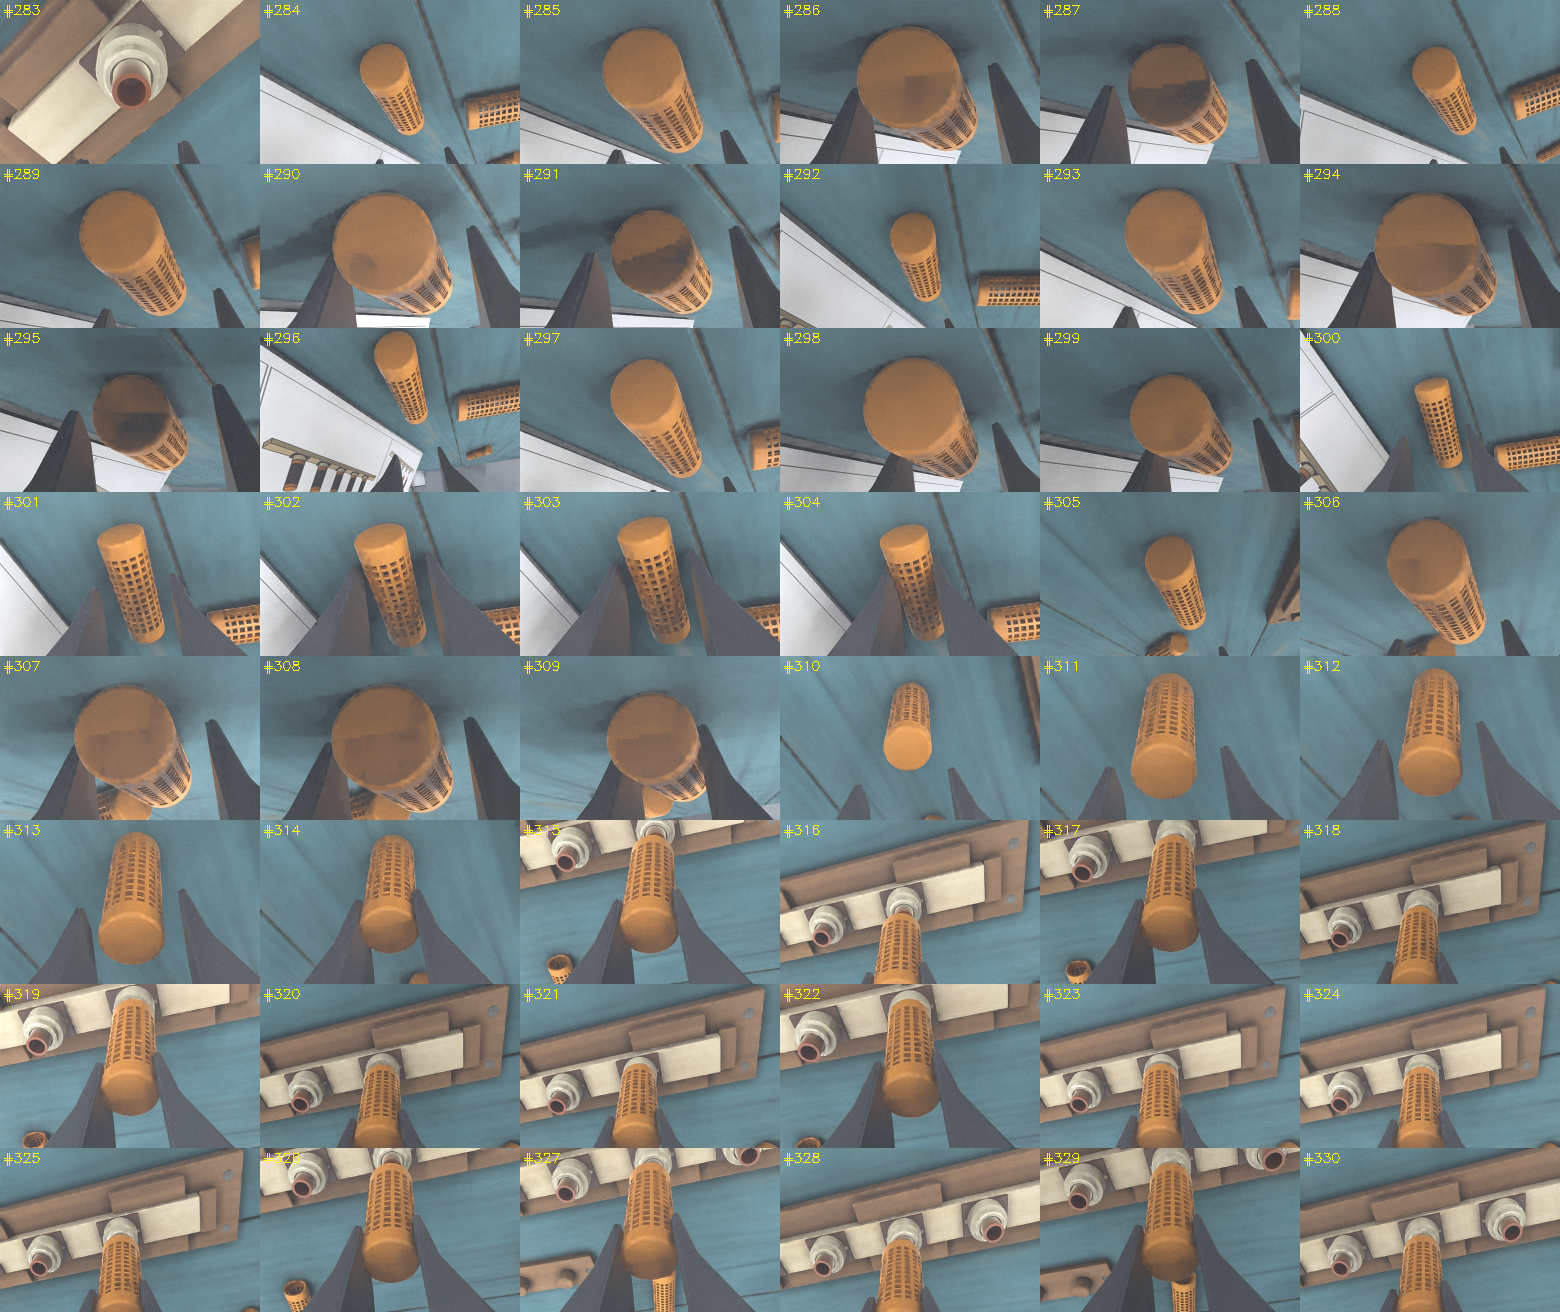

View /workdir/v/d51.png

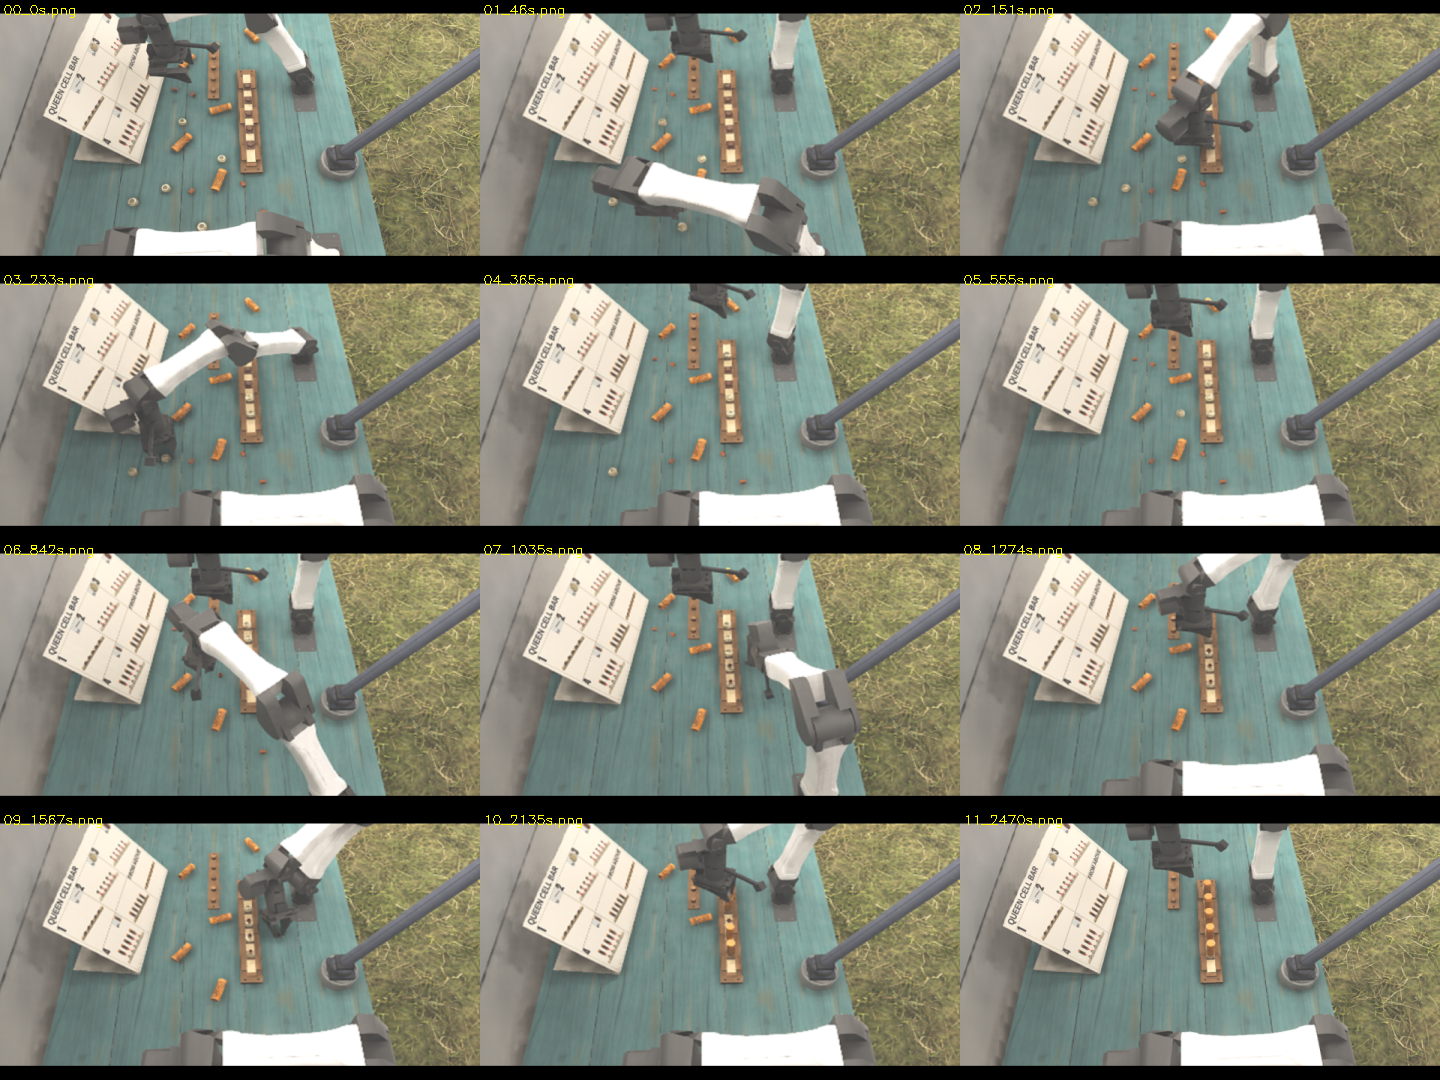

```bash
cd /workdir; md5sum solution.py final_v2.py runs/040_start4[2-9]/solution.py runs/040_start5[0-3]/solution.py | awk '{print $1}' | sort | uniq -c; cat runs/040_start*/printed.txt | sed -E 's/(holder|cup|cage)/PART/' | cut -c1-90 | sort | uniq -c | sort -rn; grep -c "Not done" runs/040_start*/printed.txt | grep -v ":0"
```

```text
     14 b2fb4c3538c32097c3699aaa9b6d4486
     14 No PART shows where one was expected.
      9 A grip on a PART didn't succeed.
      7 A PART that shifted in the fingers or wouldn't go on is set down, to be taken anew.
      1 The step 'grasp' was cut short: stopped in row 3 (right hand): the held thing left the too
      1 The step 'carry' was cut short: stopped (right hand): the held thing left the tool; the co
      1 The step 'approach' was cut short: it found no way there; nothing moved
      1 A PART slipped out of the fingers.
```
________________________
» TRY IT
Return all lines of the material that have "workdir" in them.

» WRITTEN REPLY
View /workdir/v/d51.png
cd /workdir; md5sum solution.py final_v2.py runs/040_start4[2-9]/solution.py runs/040_start5[0-3]/solution.py | awk '{print $1}' | sort | uniq -c; cat runs/040_start*/printed.txt | sed -E 's/(holder|cup|cage)/PART/' | cut -c1-90 | sort | uniq -c | sort -rn; grep -c "Not done" runs/040_start*/printed.txt | grep -v ":0"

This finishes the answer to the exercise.